Automation is a cornerstone of sustainable vendor collaboration. Tools like Forstock simplify the process by integrating real-time data, AI-driven forecasting, and automated purchase order (PO) creation. These platforms eliminate the manual effort of tracking inventory levels and coordinating with suppliers. With AI that adjusts to sales trends and seasonal changes, reorder triggers are automated, ensuring purchasing decisions are based on accurate, up-to-date information. The results? PO processing times drop by 70–90%, and inventory holding costs decrease by 15–25%.
To test and scale vendor collaboration, start small. Launch a pilot program with your top 10–20 SKUs over three to six months. Monitor metrics like stockout rates, inventory turnover, and supplier fill rates to measure success. By combining automation with strategic supplier relationships, you can create a leaner, more agile supply chain that’s ready to support long-term growth.
FAQs
When should I use VMI vs. JIT?
VMI is a smart choice when you want suppliers to take charge of managing your stock levels. With this system, suppliers monitor sales data and automate replenishment, ensuring you always have the right amount of inventory on hand. It's especially useful for products with consistent SKUs and can help cut down on carrying costs and reduce administrative workload.
JIT (Just-In-Time)
JIT is perfect if your goal is to keep inventory levels as low as possible. This approach ensures you receive materials only when they're needed, reducing excess stock. It works best in situations with predictable demand and short lead times, but it requires dependable suppliers to make it work seamlessly.
What data should I share with suppliers (and what shouldn’t I)?
Providing suppliers with the right data can make a big difference in how effectively they meet demand. Key data points like sales data, demand forecasts, and inventory levels give suppliers the tools they need to anticipate demand and plan replenishments.
For example, sharing insights such as:
- Rolling demand forecasts: Helps suppliers stay ahead by showing trends over time.
- Sales velocity: Indicates how quickly products are moving, helping with production and restocking decisions.
- Inventory aging reports: Highlights slow-moving stock, aiding in better inventory management.
These insights can improve delivery accuracy and help avoid the headaches of stockouts or excess inventory.
However, it’s important to be selective about what you share. Avoid sharing sensitive details like financial data or proprietary strategies that don’t directly contribute to inventory optimization. Keeping the focus on relevant, actionable information ensures better collaboration while maintaining confidentiality.
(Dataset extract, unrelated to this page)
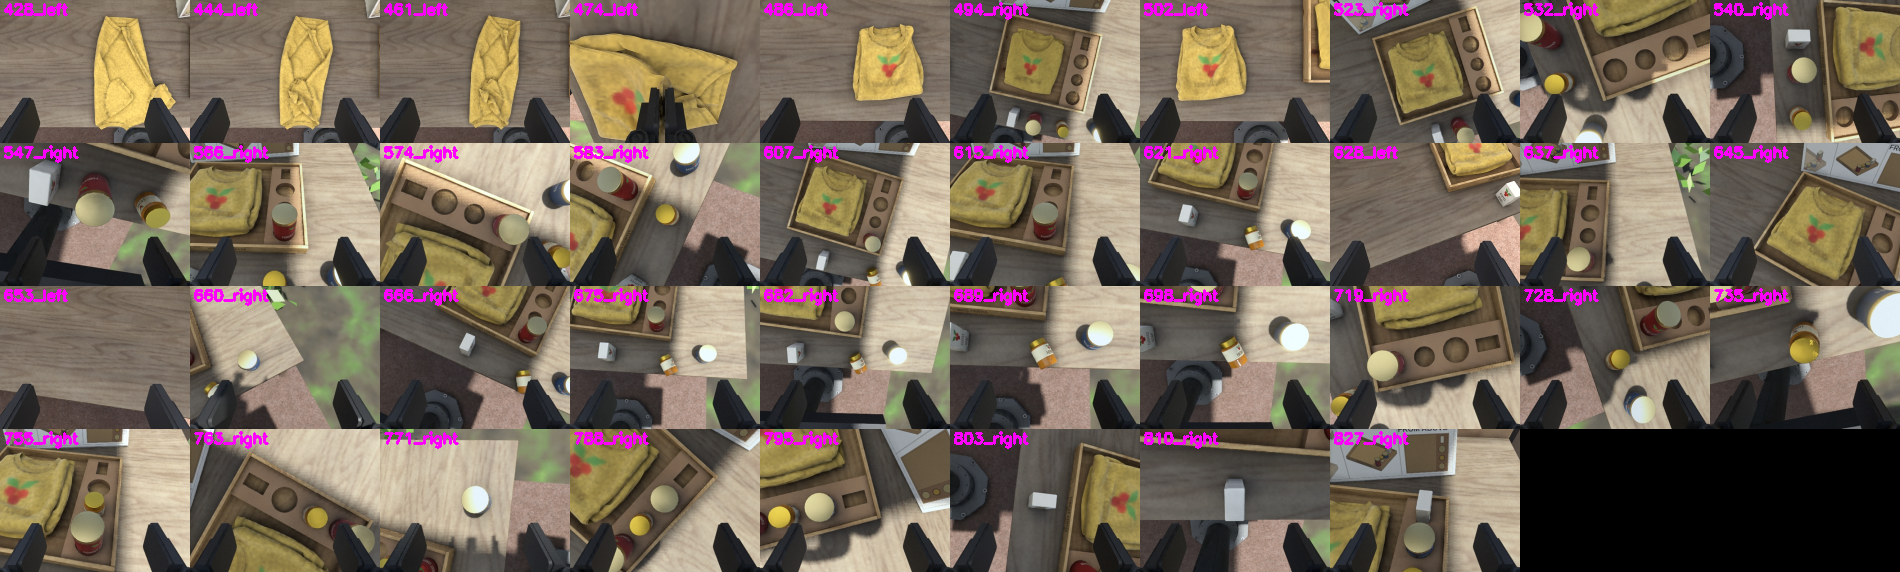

How do I pilot vendor collaboration without increasing stockouts?
To manage vendor collaboration effectively while avoiding stockouts, the key lies in structured communication and precise demand forecasting. Start by sharing rolling forecasts with your suppliers. This ensures that both parties are aligned on inventory needs and planning. Standardizing updates - like notifying about delivery changes - helps maintain a steady flow of timely information.
It's also essential to keep an eye on supplier reliability. Regularly monitor their performance and use their feedback to fine-tune your replenishment strategies. For example, if a supplier consistently delivers late, adjust your ordering timelines or explore alternative options.
Leveraging tools like AI-powered forecasting solutions, such as Forstock, can take this process to the next level. These tools improve accuracy in demand predictions and simplify supplier coordination. The result? Fewer stockouts and better inventory management without unnecessary complications.